The launch was followed by a week of training of 27 trainers from the public and private sectors led by CIMMYT and its collaborators from the tortilla industry in Mexico City and the National Autonomous University of Mexico. The training focused on building the capacity of partners who will be the major drivers of the commercialization of nixtamalized products.

“Geographically Mexico is very far from Kenya, but we want to bring a technology that is benefiting millions of people in Mexico every day, and it’s my hope that this will go beyond Kenya,” Martínez said, lauding this milestone.  The Mexican embassy and the Mexican Agency for International Cooperation and Development played a crucial role in bringing the technology to Kenya.

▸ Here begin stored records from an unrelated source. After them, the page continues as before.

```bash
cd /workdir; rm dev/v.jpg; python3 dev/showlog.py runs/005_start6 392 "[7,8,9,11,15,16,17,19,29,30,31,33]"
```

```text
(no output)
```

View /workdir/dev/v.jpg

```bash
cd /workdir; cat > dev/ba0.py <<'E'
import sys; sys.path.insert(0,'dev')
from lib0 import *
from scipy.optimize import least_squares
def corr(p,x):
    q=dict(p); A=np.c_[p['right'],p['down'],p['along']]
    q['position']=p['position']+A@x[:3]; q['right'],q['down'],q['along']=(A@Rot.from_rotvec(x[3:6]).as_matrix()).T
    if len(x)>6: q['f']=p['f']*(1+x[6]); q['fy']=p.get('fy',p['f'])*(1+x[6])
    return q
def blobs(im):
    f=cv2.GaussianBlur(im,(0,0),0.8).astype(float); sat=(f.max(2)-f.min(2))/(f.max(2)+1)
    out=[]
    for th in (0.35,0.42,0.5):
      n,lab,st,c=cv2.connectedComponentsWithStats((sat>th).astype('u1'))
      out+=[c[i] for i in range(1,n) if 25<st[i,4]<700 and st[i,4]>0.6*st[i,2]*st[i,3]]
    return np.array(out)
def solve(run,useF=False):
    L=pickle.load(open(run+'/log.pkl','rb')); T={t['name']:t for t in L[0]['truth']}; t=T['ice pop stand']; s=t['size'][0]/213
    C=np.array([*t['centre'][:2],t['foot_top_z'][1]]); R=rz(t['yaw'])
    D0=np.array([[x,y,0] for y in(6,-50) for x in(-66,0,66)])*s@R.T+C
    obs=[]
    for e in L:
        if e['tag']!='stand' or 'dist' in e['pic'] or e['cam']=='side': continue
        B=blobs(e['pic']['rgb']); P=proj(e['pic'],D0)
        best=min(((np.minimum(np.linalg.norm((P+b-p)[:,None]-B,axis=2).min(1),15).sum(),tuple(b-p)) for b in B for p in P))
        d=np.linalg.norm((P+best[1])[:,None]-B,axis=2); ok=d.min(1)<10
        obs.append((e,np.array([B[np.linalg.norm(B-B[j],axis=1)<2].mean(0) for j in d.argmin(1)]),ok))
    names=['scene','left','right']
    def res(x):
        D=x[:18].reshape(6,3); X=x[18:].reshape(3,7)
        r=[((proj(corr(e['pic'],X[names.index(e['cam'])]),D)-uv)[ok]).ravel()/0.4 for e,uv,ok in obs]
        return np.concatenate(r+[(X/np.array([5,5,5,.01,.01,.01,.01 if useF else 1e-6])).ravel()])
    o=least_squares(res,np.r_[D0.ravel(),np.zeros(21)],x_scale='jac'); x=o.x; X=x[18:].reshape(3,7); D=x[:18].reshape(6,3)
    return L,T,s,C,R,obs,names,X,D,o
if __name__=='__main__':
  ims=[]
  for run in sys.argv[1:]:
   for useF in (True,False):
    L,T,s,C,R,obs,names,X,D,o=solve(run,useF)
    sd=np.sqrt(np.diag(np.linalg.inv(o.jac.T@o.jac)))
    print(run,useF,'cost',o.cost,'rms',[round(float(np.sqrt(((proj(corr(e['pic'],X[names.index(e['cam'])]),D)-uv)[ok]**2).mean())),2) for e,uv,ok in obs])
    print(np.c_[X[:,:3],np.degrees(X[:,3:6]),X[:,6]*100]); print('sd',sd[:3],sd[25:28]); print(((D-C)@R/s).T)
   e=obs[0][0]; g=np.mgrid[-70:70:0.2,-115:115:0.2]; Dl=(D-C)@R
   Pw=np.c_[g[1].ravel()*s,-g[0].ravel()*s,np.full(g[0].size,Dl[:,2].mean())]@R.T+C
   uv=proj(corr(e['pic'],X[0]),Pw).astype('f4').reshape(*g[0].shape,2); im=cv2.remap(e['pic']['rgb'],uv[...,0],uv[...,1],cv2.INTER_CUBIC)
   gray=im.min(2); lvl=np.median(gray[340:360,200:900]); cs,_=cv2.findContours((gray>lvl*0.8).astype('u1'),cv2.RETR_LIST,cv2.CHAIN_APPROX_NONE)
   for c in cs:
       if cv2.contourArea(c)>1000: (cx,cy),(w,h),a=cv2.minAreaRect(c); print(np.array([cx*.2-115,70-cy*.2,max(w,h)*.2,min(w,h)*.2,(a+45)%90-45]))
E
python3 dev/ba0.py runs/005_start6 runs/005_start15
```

“This technology is important because of its value addition to our food sector through reduction of aflatoxin exposure, increased market and income opportunities for youth and women, which will attract and improve their involvement in agribusiness,” said Sicily Kariuki, Cabinet Secretary for Public Service and Youth, who played a key role in the initial discussion on transferring this technology to Kenya.

KALRO will support raising awareness of the technology among small- and medium-sized companies, increasing their investment opportunities. KALRO is the custodian of the equipment donated by the Mexican government that is being used for training. CIMMYT will support this work by providing technical and capacity building expertise.

“We will help to evaluate and monitor grain quality besides developing resilient maize to ensure we have improved materials that fit the purpose of an efficient nixtamalization,” Palacios said. CIMMYT will also continue to collaborate with its partners on research aimed at finding further scientific evidence of the use of nixtamalization as a way of decreasing aflatoxin exposure.